On 28.08.2012 14:47, Cameron Zwarich wrote:> On Aug 27, 2012, at 10:39 PM, Philipp Klaus Krause <pkk at spth.de>
wrote:
>
>> On 28.08.2012 14:08, Joshua Cranmer wrote:
>>> On 8/27/2012 9:57 PM, Hongbin Zheng wrote:
>>>> I think the C backend also allow people performing
source-to-source
>>>> transform with LLVM (instead of Clang).
>>>
>>> I do not believe that this would be the case nor that it should be
a
>>> goal. Source-to-source transformation requires a lot of accurate
>>> information about the AST, and conversion to LLVM IR is way too
lossy.
>>> Signedness, for example, is lost at IR generation, as is any
pretense of
>>> machine independence.
>>>
>>
>> Why is it not possible to have the C backend emit machine-independent
>> code (i.e. C code that does not rely on implementation-defined
behaviour)?
>
> Because LLVM IR already includes that implementation-defined behaviour.
>
> Cameron
>
Sorry, it seems I misunderstood Joshua's mail the first time I did read
it. While the question I asked is one I want to ask, the context may
give a false impression.
Shouldn't work LLVM with the C backend this way:
* The original input is read, and implementation-defined behaviour in
there is assumed to have meaning based on some extra information
supplied (e.g. signedness of char, size of an int, etc)
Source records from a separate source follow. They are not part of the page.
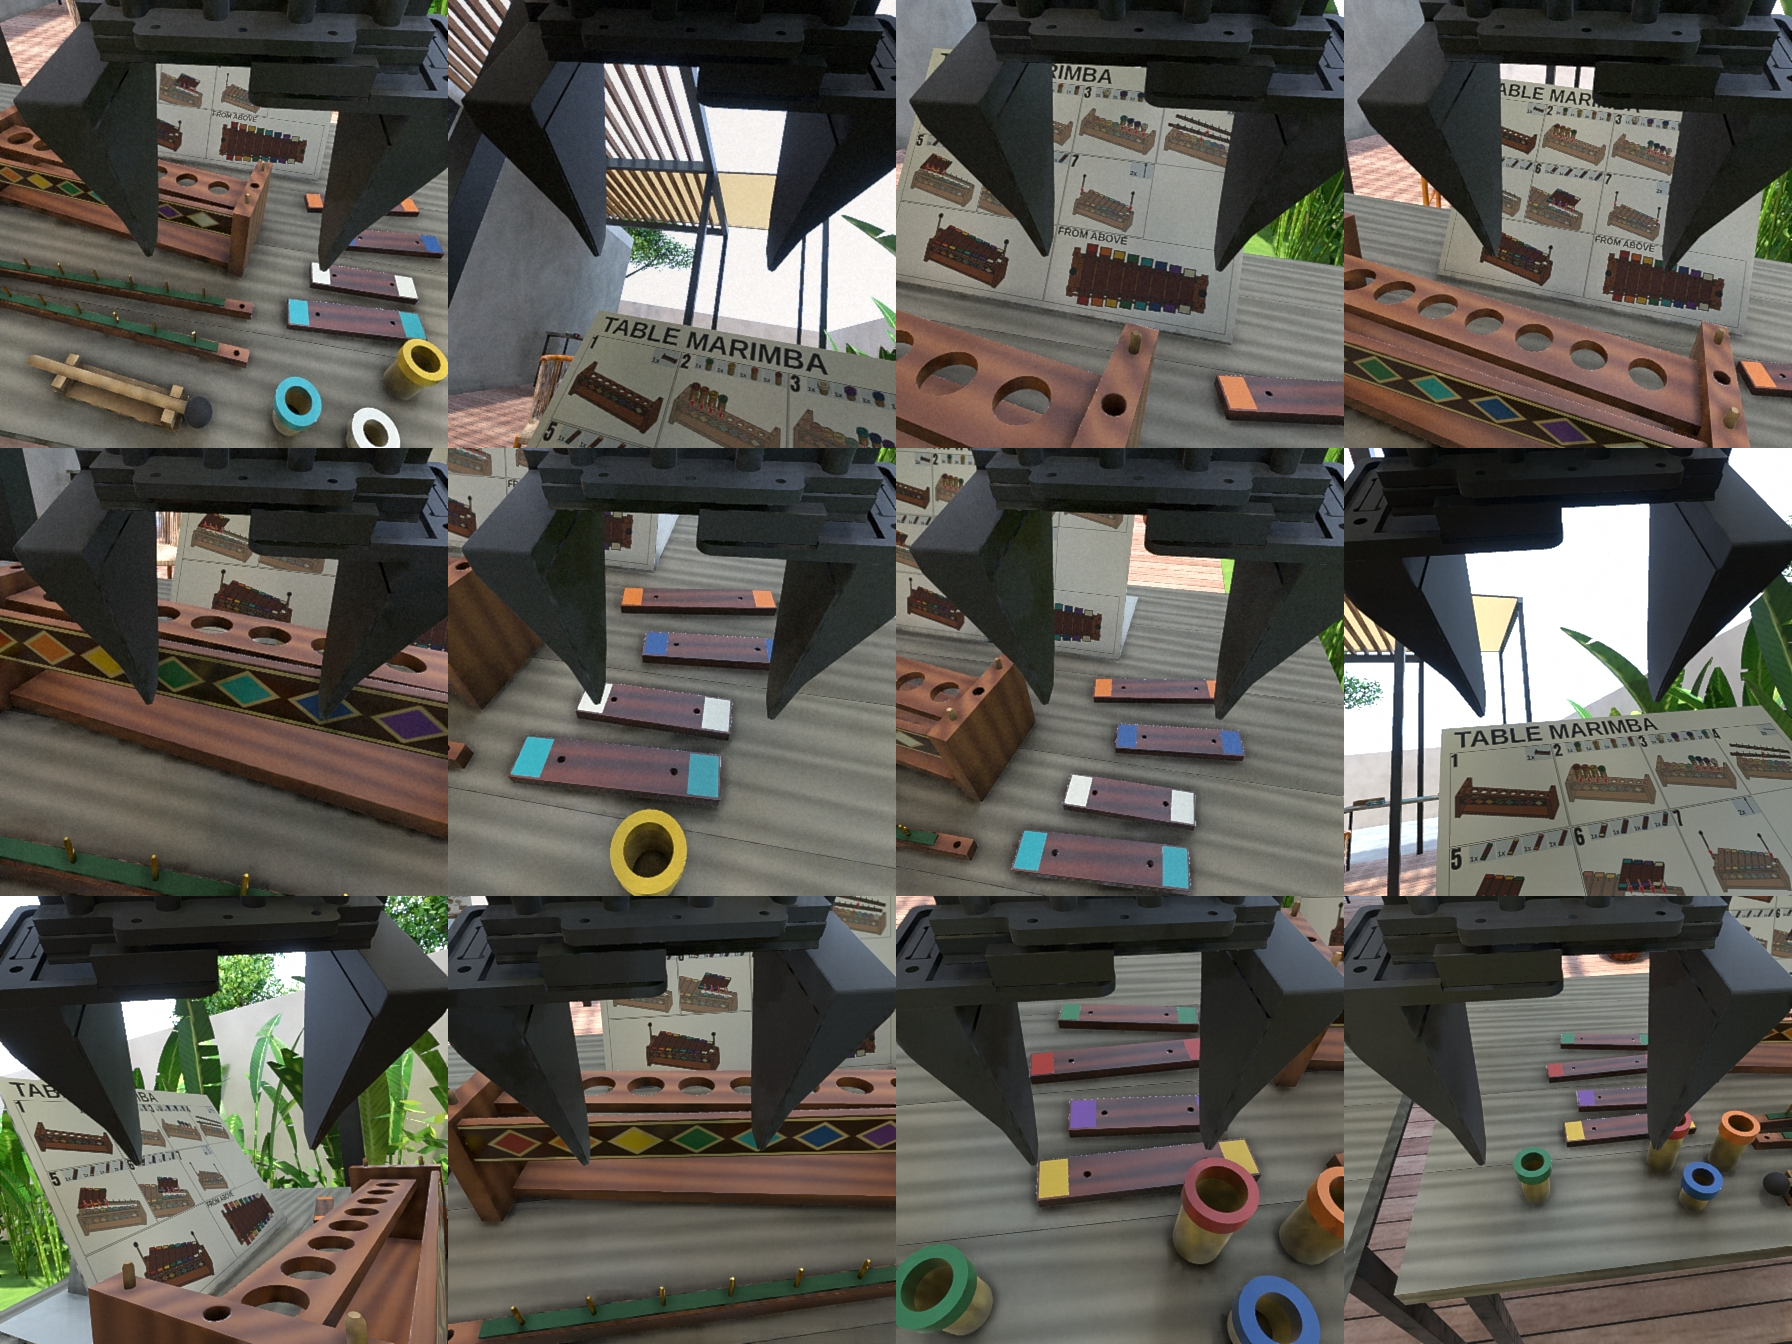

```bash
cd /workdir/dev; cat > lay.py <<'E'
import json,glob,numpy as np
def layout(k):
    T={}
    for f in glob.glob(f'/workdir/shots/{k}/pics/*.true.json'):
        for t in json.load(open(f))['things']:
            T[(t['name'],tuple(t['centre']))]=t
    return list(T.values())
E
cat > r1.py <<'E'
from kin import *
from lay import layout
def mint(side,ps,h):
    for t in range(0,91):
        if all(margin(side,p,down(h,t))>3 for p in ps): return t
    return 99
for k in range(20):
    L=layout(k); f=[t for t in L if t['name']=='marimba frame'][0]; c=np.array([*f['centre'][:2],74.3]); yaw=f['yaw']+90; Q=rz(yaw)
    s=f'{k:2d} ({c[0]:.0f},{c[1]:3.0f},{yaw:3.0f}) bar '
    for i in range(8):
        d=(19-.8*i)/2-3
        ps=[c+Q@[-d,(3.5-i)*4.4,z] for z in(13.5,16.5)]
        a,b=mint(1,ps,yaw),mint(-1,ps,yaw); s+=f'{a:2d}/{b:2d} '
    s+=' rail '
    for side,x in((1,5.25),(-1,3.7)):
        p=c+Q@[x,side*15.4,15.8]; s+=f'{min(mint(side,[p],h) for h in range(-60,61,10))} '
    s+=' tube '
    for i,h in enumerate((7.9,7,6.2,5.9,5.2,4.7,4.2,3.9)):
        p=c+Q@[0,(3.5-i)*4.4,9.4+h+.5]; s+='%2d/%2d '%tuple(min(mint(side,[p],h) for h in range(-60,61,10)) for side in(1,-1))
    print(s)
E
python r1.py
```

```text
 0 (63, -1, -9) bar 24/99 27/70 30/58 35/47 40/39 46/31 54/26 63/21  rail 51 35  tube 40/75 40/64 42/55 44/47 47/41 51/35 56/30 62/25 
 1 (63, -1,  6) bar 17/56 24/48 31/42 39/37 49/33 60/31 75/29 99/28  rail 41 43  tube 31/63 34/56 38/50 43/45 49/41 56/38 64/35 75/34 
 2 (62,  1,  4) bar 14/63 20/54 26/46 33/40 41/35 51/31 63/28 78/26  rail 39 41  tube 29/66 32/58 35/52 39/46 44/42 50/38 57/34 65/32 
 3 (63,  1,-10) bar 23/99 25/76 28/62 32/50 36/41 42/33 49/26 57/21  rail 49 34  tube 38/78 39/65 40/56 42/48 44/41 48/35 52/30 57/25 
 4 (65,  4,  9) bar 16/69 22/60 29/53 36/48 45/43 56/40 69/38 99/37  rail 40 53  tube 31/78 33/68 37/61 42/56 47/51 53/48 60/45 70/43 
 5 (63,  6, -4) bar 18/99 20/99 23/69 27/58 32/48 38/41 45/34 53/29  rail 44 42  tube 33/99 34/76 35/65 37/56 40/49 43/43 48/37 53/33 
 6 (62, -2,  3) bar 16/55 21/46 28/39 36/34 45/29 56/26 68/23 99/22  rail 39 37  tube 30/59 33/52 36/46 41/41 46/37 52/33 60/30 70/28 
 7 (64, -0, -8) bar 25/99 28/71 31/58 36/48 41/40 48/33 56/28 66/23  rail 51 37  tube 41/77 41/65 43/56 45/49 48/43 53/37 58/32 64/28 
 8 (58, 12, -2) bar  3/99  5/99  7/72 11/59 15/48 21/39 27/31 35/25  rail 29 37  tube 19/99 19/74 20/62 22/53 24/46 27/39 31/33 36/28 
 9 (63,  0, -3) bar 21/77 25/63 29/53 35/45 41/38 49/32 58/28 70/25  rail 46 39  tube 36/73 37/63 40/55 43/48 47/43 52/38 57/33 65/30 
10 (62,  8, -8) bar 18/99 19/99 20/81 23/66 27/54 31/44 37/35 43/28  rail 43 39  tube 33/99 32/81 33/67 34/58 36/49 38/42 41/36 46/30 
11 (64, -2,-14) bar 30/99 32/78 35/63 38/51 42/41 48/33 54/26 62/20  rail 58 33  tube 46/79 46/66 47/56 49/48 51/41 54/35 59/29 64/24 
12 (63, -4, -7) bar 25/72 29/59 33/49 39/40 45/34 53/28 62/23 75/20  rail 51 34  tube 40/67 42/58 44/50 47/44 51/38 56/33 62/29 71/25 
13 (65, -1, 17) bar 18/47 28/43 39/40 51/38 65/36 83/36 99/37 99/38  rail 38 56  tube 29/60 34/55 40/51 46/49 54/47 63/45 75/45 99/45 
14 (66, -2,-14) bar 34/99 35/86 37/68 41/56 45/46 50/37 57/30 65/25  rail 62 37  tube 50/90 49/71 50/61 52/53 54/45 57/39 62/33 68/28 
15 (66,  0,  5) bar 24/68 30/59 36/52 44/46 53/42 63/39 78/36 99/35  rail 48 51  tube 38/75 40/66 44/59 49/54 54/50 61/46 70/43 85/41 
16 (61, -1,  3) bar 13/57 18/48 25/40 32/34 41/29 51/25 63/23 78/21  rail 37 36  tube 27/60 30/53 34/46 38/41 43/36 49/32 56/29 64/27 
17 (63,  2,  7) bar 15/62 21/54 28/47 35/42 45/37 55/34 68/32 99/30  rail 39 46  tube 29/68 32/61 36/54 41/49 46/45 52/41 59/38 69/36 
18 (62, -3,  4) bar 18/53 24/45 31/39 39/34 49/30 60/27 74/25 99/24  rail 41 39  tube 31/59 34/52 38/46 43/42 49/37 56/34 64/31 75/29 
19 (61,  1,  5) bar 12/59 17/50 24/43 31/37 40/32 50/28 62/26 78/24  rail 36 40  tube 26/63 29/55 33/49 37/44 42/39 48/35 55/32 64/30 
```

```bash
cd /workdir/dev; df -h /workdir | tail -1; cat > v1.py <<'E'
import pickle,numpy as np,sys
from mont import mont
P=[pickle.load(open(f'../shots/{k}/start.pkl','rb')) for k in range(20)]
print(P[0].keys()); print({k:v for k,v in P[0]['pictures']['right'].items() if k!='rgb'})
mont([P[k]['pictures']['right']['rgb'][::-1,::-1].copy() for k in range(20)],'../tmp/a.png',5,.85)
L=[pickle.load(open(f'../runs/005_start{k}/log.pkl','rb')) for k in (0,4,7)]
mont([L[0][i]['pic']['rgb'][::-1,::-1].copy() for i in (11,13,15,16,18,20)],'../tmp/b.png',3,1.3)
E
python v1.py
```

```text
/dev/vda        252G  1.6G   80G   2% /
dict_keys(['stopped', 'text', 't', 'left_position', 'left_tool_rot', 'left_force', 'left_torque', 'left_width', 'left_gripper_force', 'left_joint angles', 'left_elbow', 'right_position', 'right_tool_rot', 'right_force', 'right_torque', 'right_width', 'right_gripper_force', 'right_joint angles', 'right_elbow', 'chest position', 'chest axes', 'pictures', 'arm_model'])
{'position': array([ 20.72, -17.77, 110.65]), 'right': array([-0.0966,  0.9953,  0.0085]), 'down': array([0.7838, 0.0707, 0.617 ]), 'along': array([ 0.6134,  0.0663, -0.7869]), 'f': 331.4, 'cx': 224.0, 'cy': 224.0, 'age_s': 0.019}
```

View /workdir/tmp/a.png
* LLVM does transformations
* The C backend generates C code, which is machine-independent (i.e.
will behave the same no matter with which C compiler it is compiled with).
The last point is what I meant by "have the C backend emit
machine-independent code (i.e. C code that does not rely on
implementation-defined behaviour)". And I do not see how
implementation-defined behaviour included in LLVM-IR would prevent that.